Michael Douglas and Prime Minister Binyamin Netanyahu
Michael Douglas and Prime Minister Binyamin NetanyahuKobi Gideon/GPO

Prime Minister Binyamin Netanyahu on Thursday evening presented actor Michael Douglas with the Genesis Prize, in a special ceremony at the Jerusalem Theater.

The Genesis Prize is awarded annually by the Genesis Prize Foundation, in partnership with the Office of the Prime Minister of the State of Israel and the Jewish Agency for Israel, to individuals who have accomplished major life achievements, and are advocates for the Jewish community and Israel. Douglas, said the Foundation, fits both criteria.

Speaking at the ceremony, Netanyahu said, "Israel is a beacon of technology and innovation. It is a beacon of liberty and freedom and life in a region entirely submerged in darkness and tyranny.”

“Democracies are tested under fire. And we have been tested since day one. However, we maintain our values,” he continued. “We built a vibrant democracy, a democracy where Jews and non-Jews are equal under the law, in the one and only Jewish state. Jews can come here and live as free people and they can come here from all over the world. All Jews can feel at home here. And as Prime Minister of Israel, I am committed to preserving the unity of the Jewish people and will continue to oppose any attempt to divide the Jewish people and to delegitimize one community or another. Everyone will be welcome here - Reform, Conservative, and Orthodox. All of them.”
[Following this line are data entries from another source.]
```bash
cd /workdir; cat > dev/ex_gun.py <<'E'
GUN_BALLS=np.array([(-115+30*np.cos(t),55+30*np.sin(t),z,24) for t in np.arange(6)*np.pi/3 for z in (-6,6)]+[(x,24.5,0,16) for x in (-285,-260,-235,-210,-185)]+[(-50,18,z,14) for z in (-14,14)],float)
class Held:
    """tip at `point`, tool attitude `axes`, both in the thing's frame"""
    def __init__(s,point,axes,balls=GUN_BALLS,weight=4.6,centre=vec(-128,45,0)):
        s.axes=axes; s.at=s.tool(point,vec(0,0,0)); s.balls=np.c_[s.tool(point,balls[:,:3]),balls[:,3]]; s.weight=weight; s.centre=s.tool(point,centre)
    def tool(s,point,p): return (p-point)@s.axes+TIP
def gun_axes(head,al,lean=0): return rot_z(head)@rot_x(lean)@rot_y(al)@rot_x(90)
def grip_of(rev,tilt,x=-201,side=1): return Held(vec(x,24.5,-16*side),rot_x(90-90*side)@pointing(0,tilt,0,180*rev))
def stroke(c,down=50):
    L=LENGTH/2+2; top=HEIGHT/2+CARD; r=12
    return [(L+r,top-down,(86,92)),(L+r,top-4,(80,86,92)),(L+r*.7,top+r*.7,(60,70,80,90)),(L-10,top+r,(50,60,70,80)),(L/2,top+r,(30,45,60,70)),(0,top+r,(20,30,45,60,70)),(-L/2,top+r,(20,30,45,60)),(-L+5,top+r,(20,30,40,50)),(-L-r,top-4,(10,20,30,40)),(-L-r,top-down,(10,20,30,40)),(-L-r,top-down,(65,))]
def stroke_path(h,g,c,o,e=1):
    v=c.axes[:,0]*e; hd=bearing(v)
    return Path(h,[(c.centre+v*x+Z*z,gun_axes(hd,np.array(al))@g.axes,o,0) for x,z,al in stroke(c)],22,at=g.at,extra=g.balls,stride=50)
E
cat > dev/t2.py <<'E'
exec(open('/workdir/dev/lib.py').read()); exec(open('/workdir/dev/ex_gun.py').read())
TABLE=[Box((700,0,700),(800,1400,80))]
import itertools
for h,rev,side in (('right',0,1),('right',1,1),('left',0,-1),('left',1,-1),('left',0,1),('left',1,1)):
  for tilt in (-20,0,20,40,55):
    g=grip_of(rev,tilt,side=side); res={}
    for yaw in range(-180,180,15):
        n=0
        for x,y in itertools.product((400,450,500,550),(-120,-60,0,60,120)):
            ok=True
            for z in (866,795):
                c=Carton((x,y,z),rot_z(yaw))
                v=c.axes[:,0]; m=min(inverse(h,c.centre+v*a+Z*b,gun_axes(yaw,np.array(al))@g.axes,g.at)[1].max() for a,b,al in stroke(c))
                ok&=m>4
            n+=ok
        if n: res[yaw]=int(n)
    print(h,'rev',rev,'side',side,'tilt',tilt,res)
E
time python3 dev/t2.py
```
“The great irony is of course that Israel, that free, vibrant and incredibly dynamic democracy, is the most maligned on earth,” the Prime Minister said. “Most of the resolutions adopted by the UN Human Rights Council deal with Israel, more than North Korea, Iran, Sudan and Syria. Such a flux of unjust criticism, every day and every hour, eventually takes the form of a self-evident truth. That is the nature of defamation. And under this attack, it is very easy to bow down. But I want to tell you that the days in which the Jewish people bowed down their heads are gone. Since the establishment of the Jewish state, we resist. It’s not that the attacks on Jews stopped with the creation of the State of Israel, but that we have the ability to resist. This is something new, it's something our people did not have for centuries.”

Douglas has said he plans to direct his prize money toward promoting activities designed to raise awareness of inclusiveness and diversity in Judaism.

World Jewish Congress President Ronald S. Lauder met Douglas in Jerusalem earlier this week, and expressed his admiration for Douglas's efforts against anti-Semitism and BDS, as well as his fight against the delegitimization attempts against Israel.